The once-canceled megaproject over the Columbia resurfaces.

By Julia Silverman December 31, 2019 Published in the January 2020 issue of Portland Monthly

Image: Peter Ryan

Half a decade ago, the multistate effort to replace the aging Interstate Bridge across the Columbia River collapsed in truly spectacular fashion, all pointed fingers and public fury—and nearly $200 million spent on plans that never got beyond a literal drawing board.

Blame flew in all directions, over light rail Oregon insisted on and Washington emphatically did not want, over tolls no one particularly felt like paying, over design schemes that collapsed under scrutiny and ever-ballooning price tags.

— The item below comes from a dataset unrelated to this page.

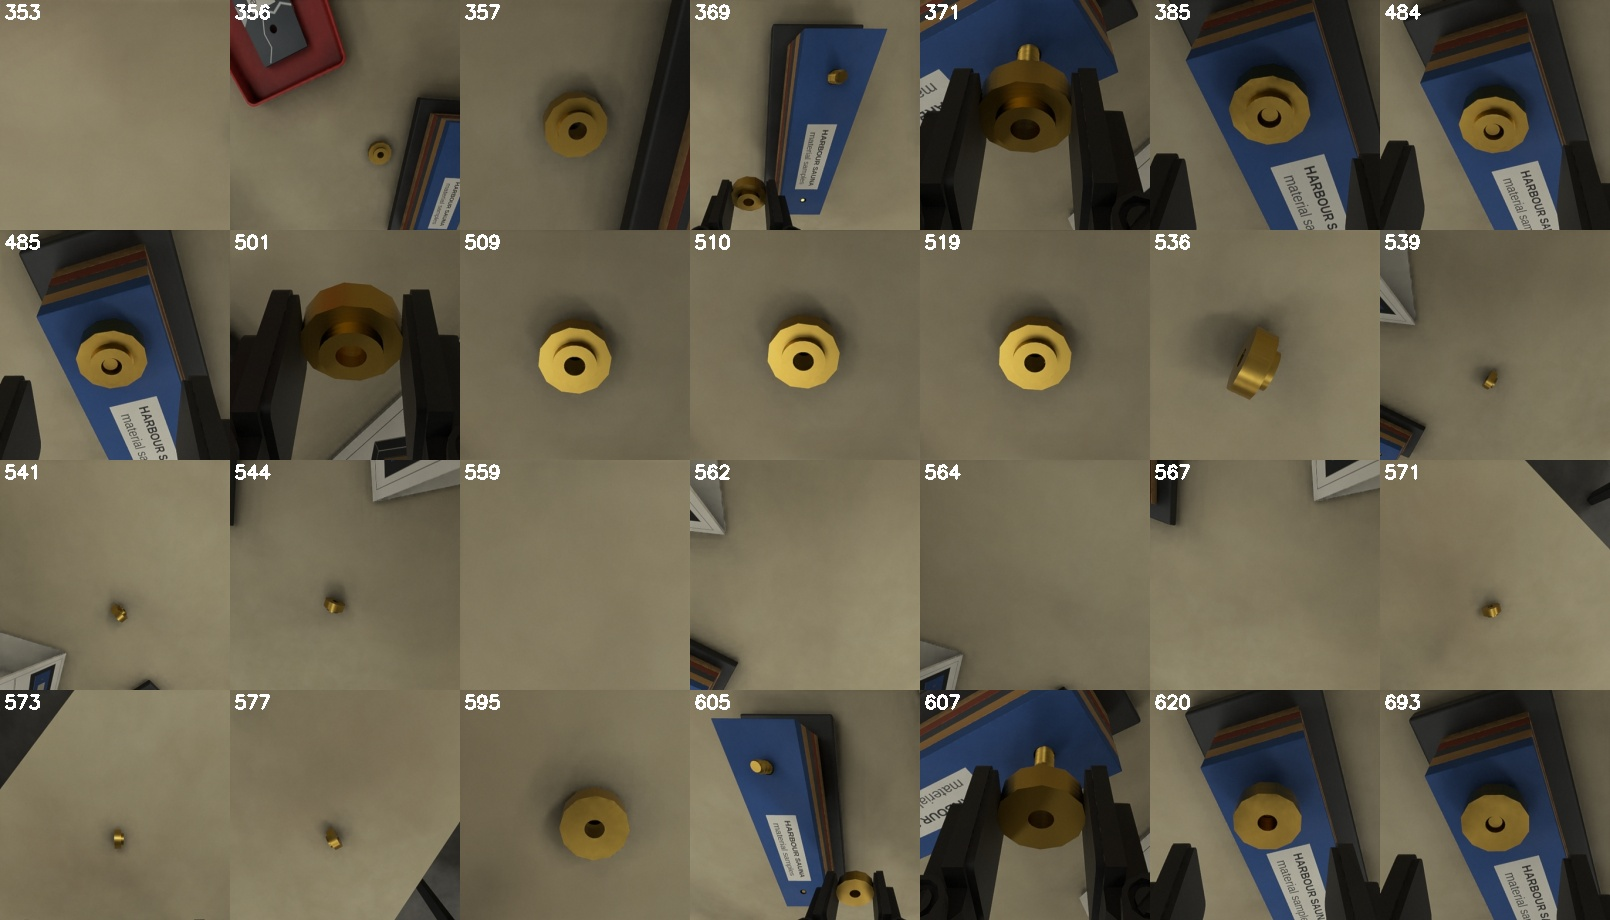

In 2020, the two states will try, try again, intent on building a bridge officials pledge will relieve the soul-crushing I-5 traffic gridlock, withstand the Big One, and be a boon to the regional economy.

And they promise that this time—cross their hearts and hope to die!—things will be different.

“You don’t move towards projects like this without a champion,” says Washington State Sen. Annette Cleveland, a Democrat whose central Vancouver district is at the tangled nexus of the bridge drama. Cleveland wants to be that champion. She’s prepared to issue a full-throated mea culpa to all of Oregon on behalf of Washington state, since discord among the members of the Southwest Washington delegation led their state to pull out of the project back in 2013.

For the past four years, a group of nine Vancouver-area lawmakers have been quietly meeting to jump-start the bridge conversations, motivated by an 11 mph rush “hour” that starts at 1 p.m. and doesn’t let up until well after dark. Cleveland says eight of the nine have agreed on a vision that builds on the work begun more than a decade ago. (The holdout is Republican State Rep. Vicki Kraft, whose district covers parts of Vancouver east of I-205.)

Now, a crew of Oregon lawmakers is joining the talks, spurred by the literal cost of inaction: the two states must either show they are moving forward by 2024 or repay the feds the $139 million fronted for planning costs of the previously aborted effort.

In their favor: evolving attitudes on tolling. Seven years ago, many in the ’Couv were horrified at the mere suggestion they might have to pay a toll to cross the river to Portland. Since then, congestion pricing—tolling during peak travel times, with a lesser or no fee charged at other times—has taken root in global metropolises, including London and Stockholm. Seattle rolled out congestion pricing on its new Alaskan Way Viaduct in November 2019, bringing the concept closer to home.

Meanwhile, the drumbeat of fully terrible news about climate change has only gotten louder since the last time the I-5 bridge was talk-radio fodder, lending new urgency to the debate over making room on the bridge for public transit. Cleveland says this time, some form of public transit is on the table and not coming off. They were encouraged by an August 2019 letter to governors Kate Brown and Jay Inslee from a group of Portland-area power brokers floating the possibility of a cheaper high-speed bus with a dedicated lane instead of light rail.

Still, last time the Columbia River Crossing was in the headlines, Barack Obama was the president. With his successor not known for being a fan of either the West Coast or public transit, it’s no sure thing north of $1 billion in bridge bucks is coming from the feds.

Bridge replacement would also mean years of construction-related upheaval. Is a downtown Vancouver that has bet big on its waterfront, with a striking pier, a 7.3-acre park and new restaurants eager for a scenic view of years of construction? On the other hand, done right, the completed bridge could wind up as a design selling point for the ’Couv, says Kris Strickler, the newly installed head of the Oregon Department of Transportation.

And there’s no guarantee the politicos now at the table will still be there a year from now. Those who go public with pro-light rail and/or tolling sentiments might not survive November’s campaigns, says State Sen. Lew Frederick, a North Portland Democrat on the bistate bridge committee.

“The election for the folks in Washington [state] may be key to what kind of decision or compromise is made,” Frederick says. “Will they be running on how they feel about the bridges? They very well may.”